Help!! My mood swings are awful. I don't like me; how in the world are my children and husband handling me!!! This week has been awful. I am eating a lot and I get angry so easily. I'm not sure what to do.
The other morning I found myself yelling at everyone and yet in my mind telling myself to stop yelling, it isn't solving anything. But there I was yelling, just the same. Then for a few hours I will be mellow and fine. I am finding it doesn't take much to set it off. My husband can say something I wouldn't normally appreciate but now I want to hurt him for saying it. I am also so homesick. I have lived here a little over a year and all of a sudden I miss home so bad. I know it is a mixture of the holidays and hormones on the loose but I feel lousy.
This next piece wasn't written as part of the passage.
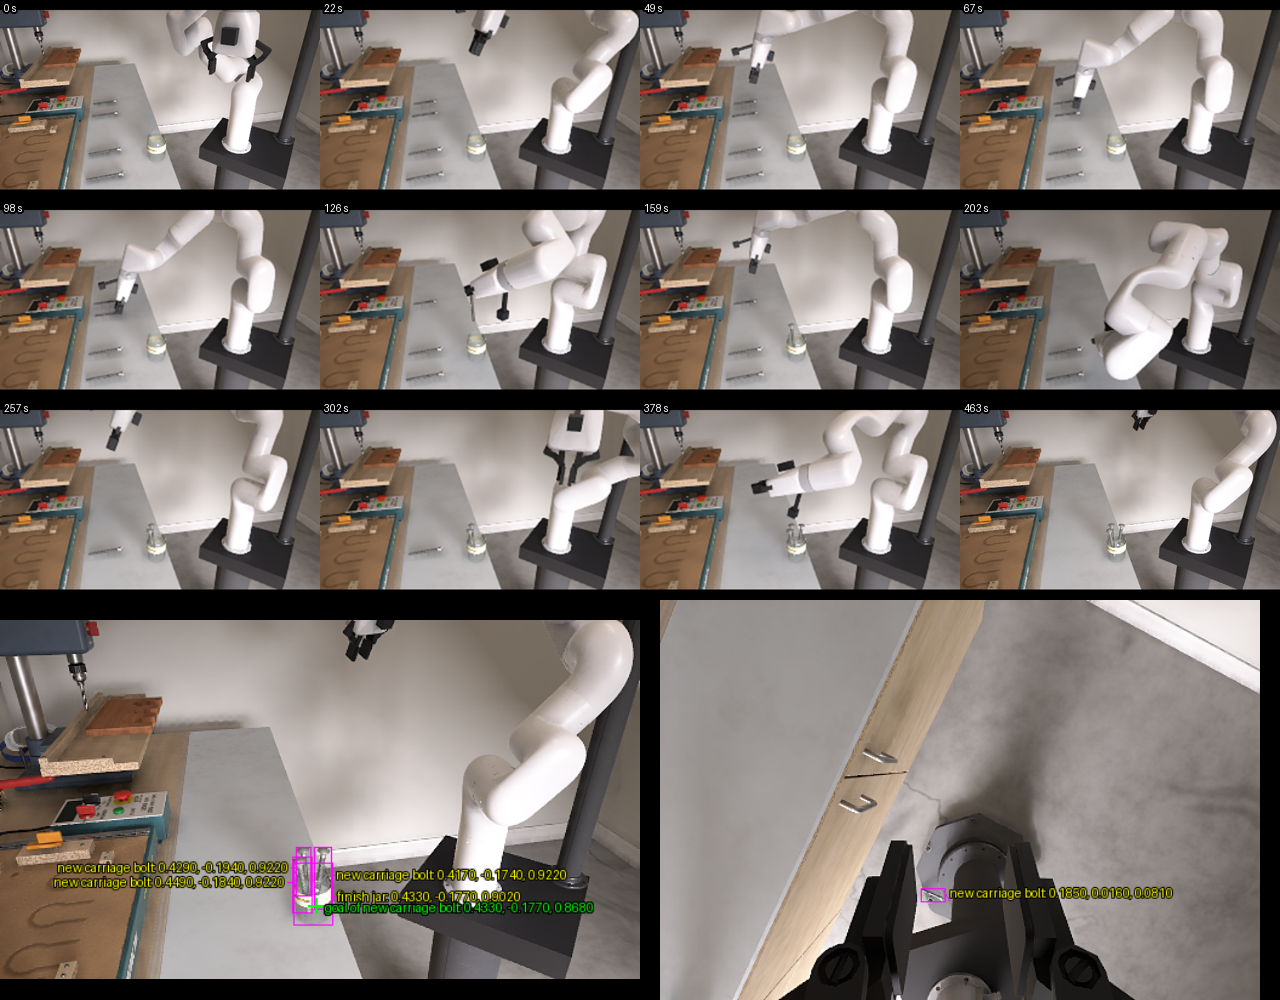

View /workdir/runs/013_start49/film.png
I had my doctor's appointment yesterday and I discussed it with my midwife. She gave me some advice on maybe some alternative medicines that might help. She also suggested at the end of the day when everyone is in bed, I should sit and relax for a few minutes alone. I told her that is when the guilt of how I acted all day comes out. She reminded me the Holiday Season can be stressful and add pregnancy hormones, which can mimick menopause, can make it tough so find some time to unwind or teach the kids you need time out too.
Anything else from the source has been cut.